Надежда Петровна открыла рот, да так и застыла: больше крыть было нечем.
Я же опять поднес часы к глазам и возмутился:
– Где автобус?
Анна Ивановна скривилась:
– А тут все так: никто никуда не торопится, ничто вовремя не начинается.
Я забегал туда-сюда по тротуару, похоже, оказался самым нервным из присутствующих. Остальные вполне мирно ожидали автобус и не выражали неудовольствия. Когда он с получасовым опозданием прикатил со стороны парка, я был готов сказать пару нелестных слов шоферу. И полное незнание чешского языка не явилось бы преградой, потому что водитель небось русский или украинец. Но за баранкой я неожиданно для себя увидел женщину лет сорока, и весь мой гнев мигом улетучился. Я просто не способен выяснять отношения с дамой, даже если она столь отвратительно опаздывает!
В нижней части города было не три улицы, а целых шесть, но я моментально нашел Вацлавскую и нужный мне дом. Вспомнив разговор Анны Ивановны и Надежды Петровны, я решил прикинуться не слишком обеспеченным курортником, который надумал сэкономить на гостинице и теперь ищет комнатенку в частном секторе.
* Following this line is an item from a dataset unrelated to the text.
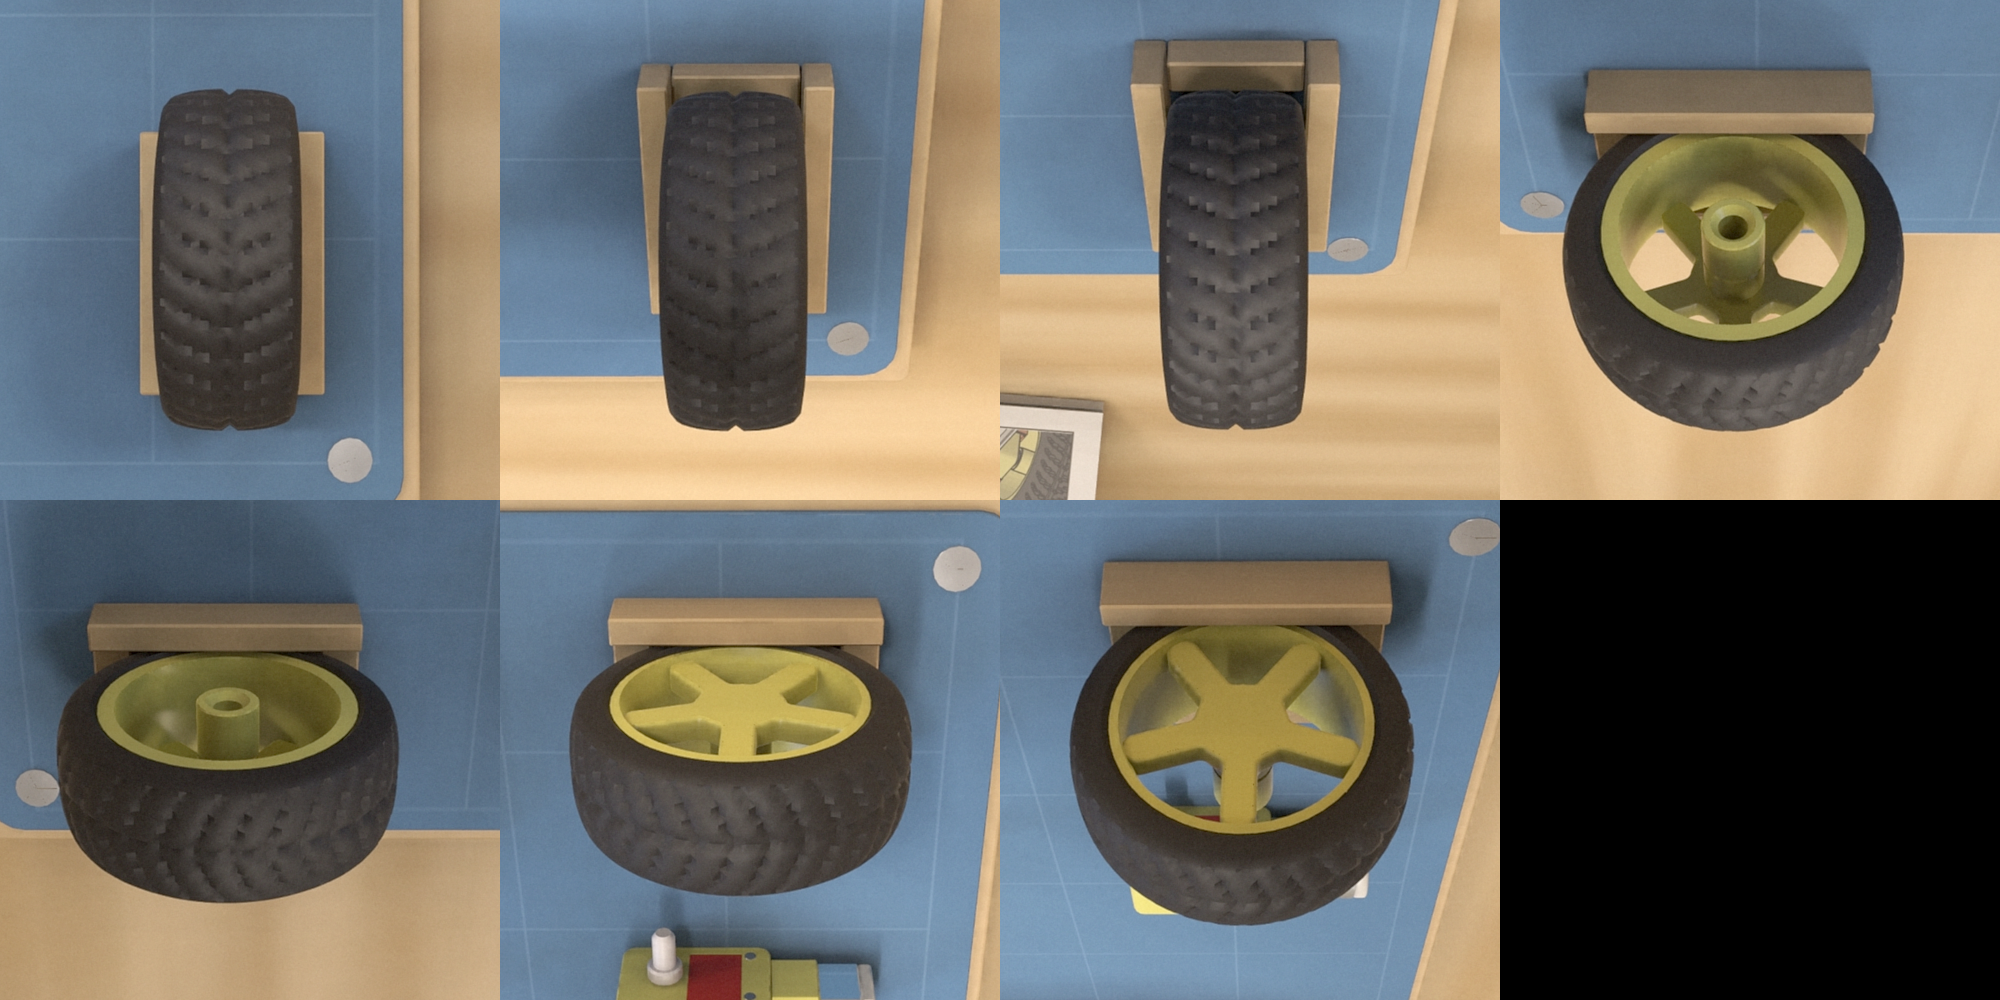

Я жал на звонок, но за дверью из крашеного пластика не раздавалось ни звука. Похоже, Светланы нет дома. В глубоком разочаровании я оперся плечом о створку, не зная, как поступить дальше, но тут дверь подалась и стало понятно, что она не заперта.
Ничего удивительного в данном факте не было. Я очень хорошо помню времена, когда москвичи запирали квартиры лишь перед сном да уходя на работу. В те далекие годы мы не знали железных дверей, жили, как говорится, нараспашку, не боясь лихих людей. Сейчас же, наверное, в столице не сыскать ни одного беспечного человека, а вот в Ковальске, похоже, такие еще сохранились.
– Светлана, – воскликнул я, – не бойтесь! Меня направила к вам Таня из Замковой лазни. Говорит, вы комнату сдаете.
В ответ тишина. Я вошел в квартиру, которую правильнее было назвать норой. Крохотная, едва ли ни метровая прихожая плавно перетекала в кухню. Оттуда я прошел в комнату площадью, наверное, метров пятнадцать. Она оказалась забита мебелью: стенка, стол, стулья, диван, два кресла, газетница. Повсюду валялись разбросанные вещи – Света не утруждала себя уборкой.
Поняв, что хозяйки нигде нет, я пошел назад и заглянул в ванную, где уместились только душевая кабинка и унитаз. Раковины не было. Руки и лицо полагалось мыть под струей, бившей с потолка. Из-под плотно закрытой шторки душевой кабинки растекалось пятно, цветом напоминавшее сок раздавленной вишни. Не задумываясь, я дернул занавеску душа. Из груди вырвался вопль.
На бежево-желтом пластике сидела Светлана. Я сразу узнал ее красивые темные волосы. Руки девушки были в крови, а широко открытые глаза смотрели в одну точку. Светлана была мертва. Я испугался еще больше.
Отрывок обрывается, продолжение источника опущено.